What have advertisers gotten in return?

Do we really believe that Pepsi has data that Coke doesn’t have? Do we expect that McDonald’s doesn’t have similar data to Burger King? Is it realistic to think that General Motors data is all that different from Ford’s?

The amount of data we collect is meaningless. Ask any major marketer and you’ll hear that despite our addiction to unbridled data collection, advertising effectiveness is generally believed to be at all-time lows.
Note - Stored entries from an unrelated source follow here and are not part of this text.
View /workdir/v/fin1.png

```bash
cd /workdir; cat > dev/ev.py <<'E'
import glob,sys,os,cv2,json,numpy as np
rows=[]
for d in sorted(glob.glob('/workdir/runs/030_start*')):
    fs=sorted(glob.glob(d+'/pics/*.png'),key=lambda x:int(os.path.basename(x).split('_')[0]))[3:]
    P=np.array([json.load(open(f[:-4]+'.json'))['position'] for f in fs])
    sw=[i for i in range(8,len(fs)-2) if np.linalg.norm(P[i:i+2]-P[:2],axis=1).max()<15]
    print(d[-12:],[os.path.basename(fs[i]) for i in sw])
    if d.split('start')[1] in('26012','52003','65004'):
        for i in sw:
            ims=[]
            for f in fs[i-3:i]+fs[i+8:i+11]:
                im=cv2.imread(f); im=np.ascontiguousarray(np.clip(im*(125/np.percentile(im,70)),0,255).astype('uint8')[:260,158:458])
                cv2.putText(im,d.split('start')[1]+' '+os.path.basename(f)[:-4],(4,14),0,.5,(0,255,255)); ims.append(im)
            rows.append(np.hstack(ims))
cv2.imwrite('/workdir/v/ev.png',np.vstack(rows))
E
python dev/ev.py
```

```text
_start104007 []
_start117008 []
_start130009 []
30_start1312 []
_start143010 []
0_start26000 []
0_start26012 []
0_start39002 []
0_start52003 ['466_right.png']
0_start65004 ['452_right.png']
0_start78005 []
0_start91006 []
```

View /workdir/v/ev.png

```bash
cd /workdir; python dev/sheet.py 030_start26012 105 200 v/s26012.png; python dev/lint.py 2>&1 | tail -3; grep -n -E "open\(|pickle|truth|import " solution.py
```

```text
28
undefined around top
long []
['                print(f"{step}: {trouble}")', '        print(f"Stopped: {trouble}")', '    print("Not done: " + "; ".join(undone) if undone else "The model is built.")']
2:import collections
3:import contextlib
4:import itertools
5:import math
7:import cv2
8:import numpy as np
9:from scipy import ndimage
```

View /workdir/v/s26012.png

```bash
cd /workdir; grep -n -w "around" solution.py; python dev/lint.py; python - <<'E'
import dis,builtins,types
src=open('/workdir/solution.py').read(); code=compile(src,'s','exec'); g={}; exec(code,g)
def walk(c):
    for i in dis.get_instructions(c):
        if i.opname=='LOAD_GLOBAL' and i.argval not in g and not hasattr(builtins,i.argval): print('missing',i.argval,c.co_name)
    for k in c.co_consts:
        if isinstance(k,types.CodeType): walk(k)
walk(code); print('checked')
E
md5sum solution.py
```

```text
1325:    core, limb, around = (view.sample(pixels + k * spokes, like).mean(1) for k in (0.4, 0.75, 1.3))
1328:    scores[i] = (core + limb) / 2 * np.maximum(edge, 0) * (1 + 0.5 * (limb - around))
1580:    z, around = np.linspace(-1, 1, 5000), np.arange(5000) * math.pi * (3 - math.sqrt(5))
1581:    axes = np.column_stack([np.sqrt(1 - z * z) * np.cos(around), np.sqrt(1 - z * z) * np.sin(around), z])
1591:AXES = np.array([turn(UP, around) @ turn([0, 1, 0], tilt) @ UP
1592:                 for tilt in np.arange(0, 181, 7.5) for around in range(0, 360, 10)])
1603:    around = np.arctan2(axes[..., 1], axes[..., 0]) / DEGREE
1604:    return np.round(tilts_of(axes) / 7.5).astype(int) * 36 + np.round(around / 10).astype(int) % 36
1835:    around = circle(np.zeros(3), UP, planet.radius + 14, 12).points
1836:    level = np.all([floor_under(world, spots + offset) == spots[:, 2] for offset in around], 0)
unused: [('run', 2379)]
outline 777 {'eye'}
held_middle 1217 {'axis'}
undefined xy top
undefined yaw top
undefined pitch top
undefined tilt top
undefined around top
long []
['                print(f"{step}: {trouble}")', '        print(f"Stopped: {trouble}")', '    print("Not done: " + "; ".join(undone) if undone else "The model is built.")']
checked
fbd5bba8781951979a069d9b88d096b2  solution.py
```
Our ability to understand, interpret and utilize the data effectively is what counts. And with more heat from data privacy regulators, how we collect, store and treat individuals’ data is under scrutiny. As marketers, we must treat peoples’ data with due care and respect.

This will be a new competitive advantage.

If we had set out to create an advertising ecosystem that was a totally unsafe and wasteful fiasco, I’m not sure we could have done much better than our current data-obsessed online advertising model.

We know what happens when governments know everything about their citizens - when they follow us everywhere, track our every move, read our mail, listen in on our conversations, and keep secret files about us which can be used to influence our lives in ways that are only vaguely visible to us. Except this time it isn't our governments, it’s the marketing industry. In our pursuit of a 360-degree view of the customer, we are well on our way to a nightmare. J. Edgar Hoover would be proud. This is unprecedented and it’s hard to know where it leads. But it’s difficult to imagine that it leads anywhere good.

There is no benefit to marketers from collecting personal private data that comes anywhere near in importance to the privacy rights of individuals. Even Mark Zuckerberg who once said “privacy is no longer a public norm” has recently acknowledged the need for serious reform. Though his motives for this apparent pivot to privacy are highly questionable.

The current model of online advertising - based on tracking, surveillance, and massive data collection - is only 20 years old. But it is already far beyond its sell-by date. It is a ridiculous anachronism, born in a naive era of digital utopianism, and now absurdly outmoded, dangerous, and unsuited to its purpose.